As the days of Cameron’s ‘golden era of Sino-British’ relations become distant memories, the whiggish optimism towards China is quickly replaced with Sino-scepticism if not outright hostility. Who would have thought that warm words and pints in Cameron’s local pub couldn’t have changed Xi Jipping’s mind on human rights? Neither did the branches of MacDonald’s on Chinese high streets have any Westernising impact on China’s polity. Cherry-picked westernisation has been the CCP’s approach. But how much did the western leaders care to raise human rights issues with the Chinese officials alongside their precious trade talks? Did they, for instance, see the plight of the Uyghur Muslims in ‘re-education’ camps, as a cause worth the risk of upsetting their Chinese trade partners?

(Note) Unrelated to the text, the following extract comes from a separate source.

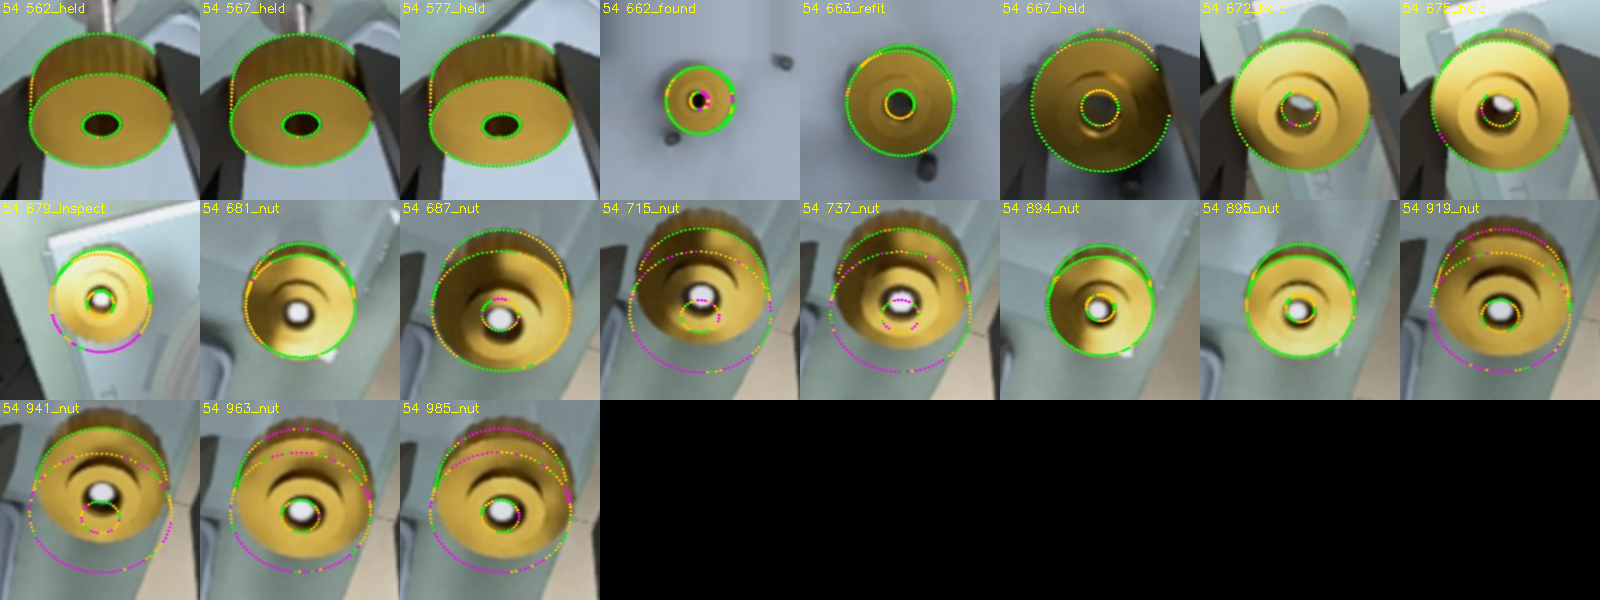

The once indisputable link between Capitalism and Democracy is now undeniably broken. When Milton Freidman predicted that the spread of liberal economics will inevitably lead to political liberalisation and democracy in the early 60s, he could not have envisaged how the Chinese authoritarian alternative would come to dominate the world economy. Although, Freidman’s assertion was disapproved even before Deng Xiaoping’s market reforms by Pinochet’s neoliberal economic policies in Chile. What was then officially termed as ‘Socialism with Chinese characteristics’ would now be better summed up as ‘Capitalism with Chinese Characteristics’.

Yet the election of Trump undoubtedly signalled a turning point in the West’s attitudes towards China and globalisation. Not only did he manage to ride on a wave of discontent from the deindustrialisation of America’s provinces, but he also gave the impression of a western leader no longer willing to put up with China’s ‘unfair trade practices’. For years, the Chinese have demonstrated an almost aggressive level of trade distortion through industrial subsidies and soft loans from state banks (not to mention successive devaluations of their currency), thus allowing Chinese exporters to produce and sell at below production costs and outcompete the Americans. Such were the tensions that by 2018, the US and China were involved in 32 trade disputes in the WTO, 22 brought by US and 10 by China.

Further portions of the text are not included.